But on arrival at Beirut’s international airport, the parking lot, normally bustling, was nearly empty. My driver, Abdallah, told me hotel bookings were being cancelled daily.
“Even Lebanese expatriates are postponing trips back home because of the situation, “he added in a heavy sigh.
A major problem, I thought, for a country whose growth relies so heavily on tourism, foreign investment and the money wealthy Lebanese living abroad bring back home; not the reality the promotional video on Middle East Airlines was portraying.
Difficulties ahead
That evening, after a live interview on the latest political earthquake in Lebanon, I asked the country’s economy minister, Sami Haddad, about deposits in Lebanese banks.
“The banking sector definitely suffered during the war. It’s impossible to calculate the number now, but deposits were down 5 percent this summer,” he told me, adding: “The peak tourism season this year was completely lost and foreign investment is still much weaker than this time last year.”
Considering tourism and banking both account for up to a fourth of national income here, Lebanon’s in for a bumpy ride. While the world focuses on politics, the economy is being forgotten; and every blow this country takes is chipping away at what it took the Lebanese 15 years to rebuild since the end of the civil war and what is still in ruins after this summer’s deadly conflict.
There are, understandably, more pressing concerns: Who killed Pierre Gemayel? Will Siniora’s government survive? Will Hezbollah, whose leader Hassan Nasrallah vowed to bring in a “clean” cabinet, do something rash and bring the current rift between pro- and anti-Syrian politicians to a head?

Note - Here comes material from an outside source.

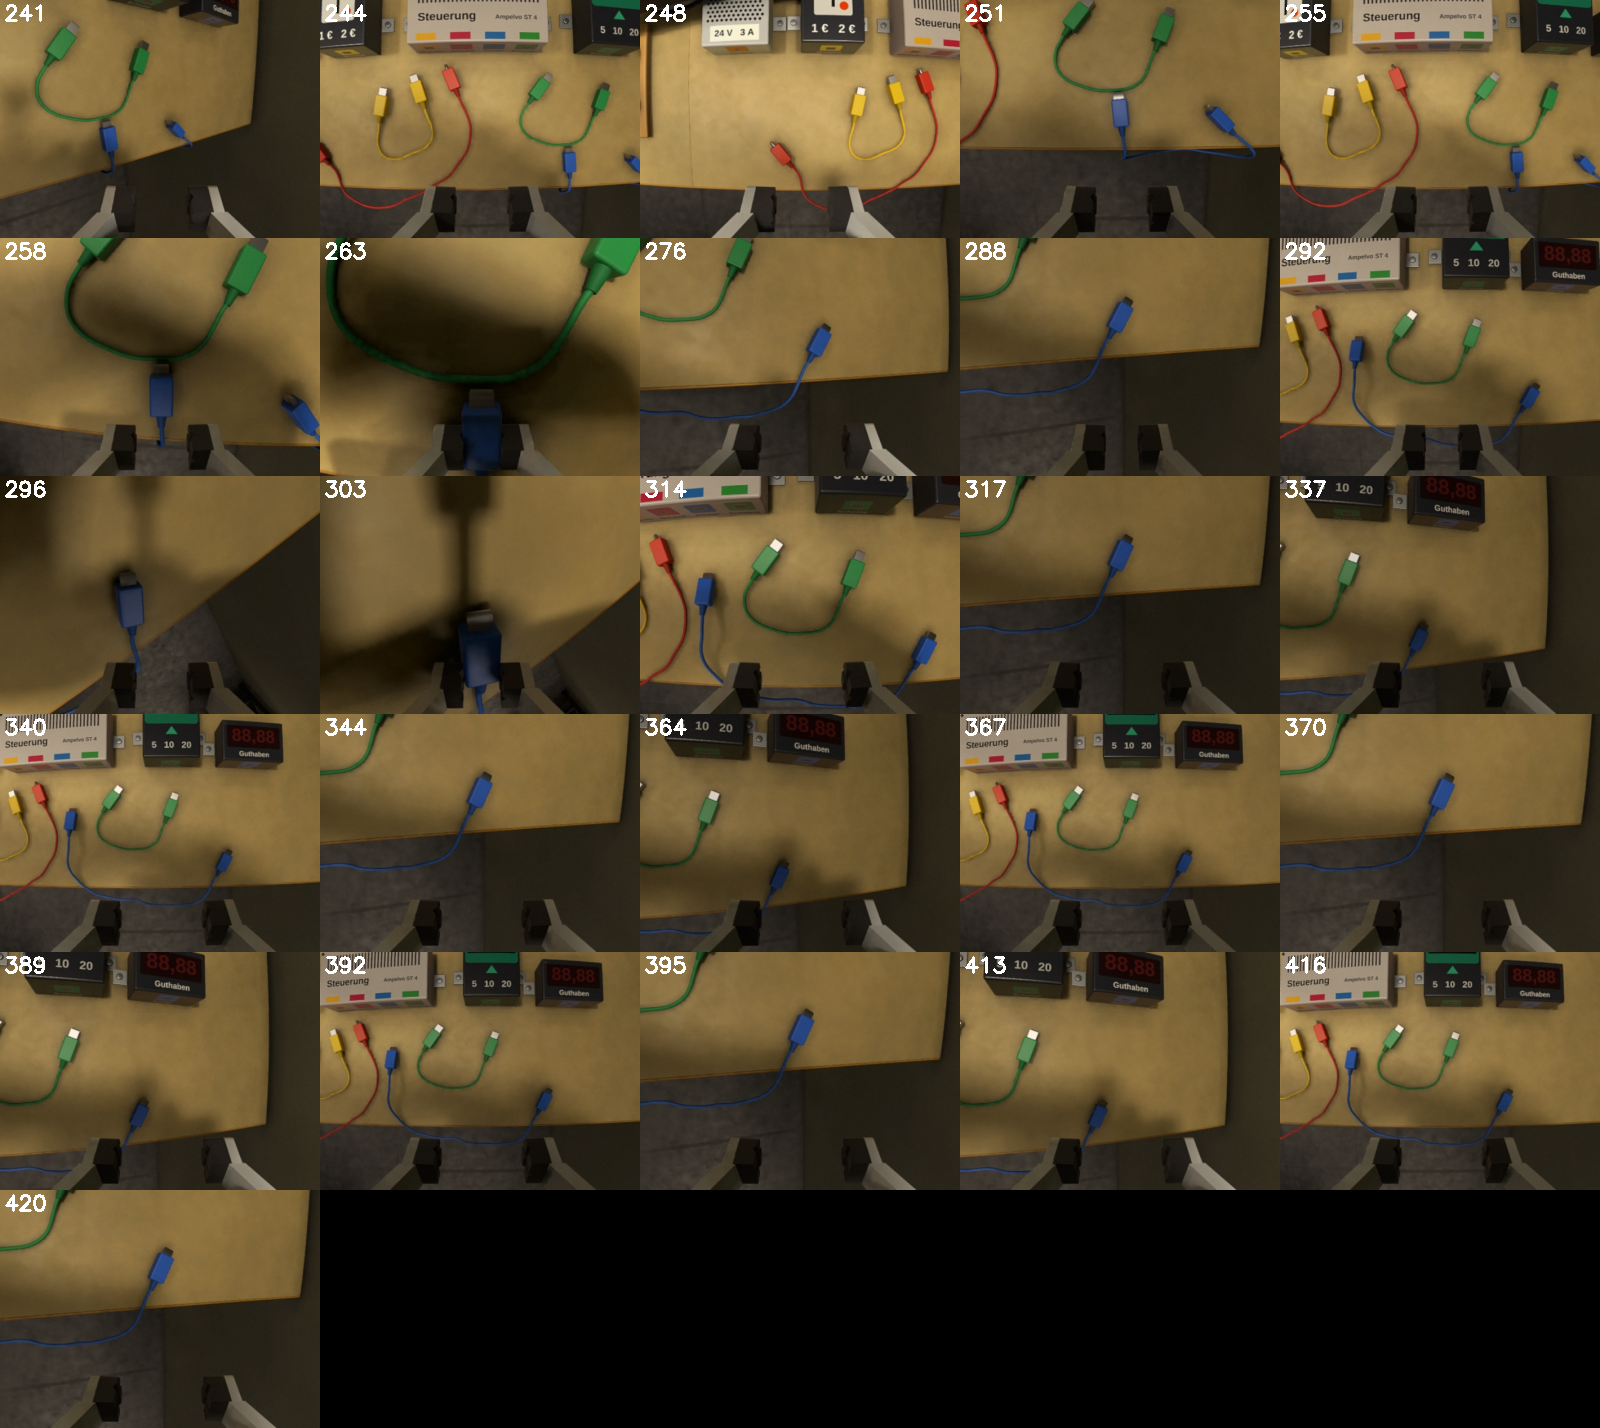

The fact that political leaders, including the father of the assassinated minister, Amin Gemayel, called for restraint, will probably keep things contained for now. Even Nasrallah called on pro-Hezbollah demonstrators to get off the streets last week.
“Had these calls not been issued right away,” one local journalist told me, “all hell would have broken loose.”
So it’s calm for now, but simmering under the surface; the future here still hinging on Lebanon’s factional leaders to give dialogue a shot or, at least, not to take their differences to the point of no return.
All the while, the money the country needs to rebuild and keeps its young citizens employed and happy — and off the streets — keeps bleeding out of this troubled nation’s borders.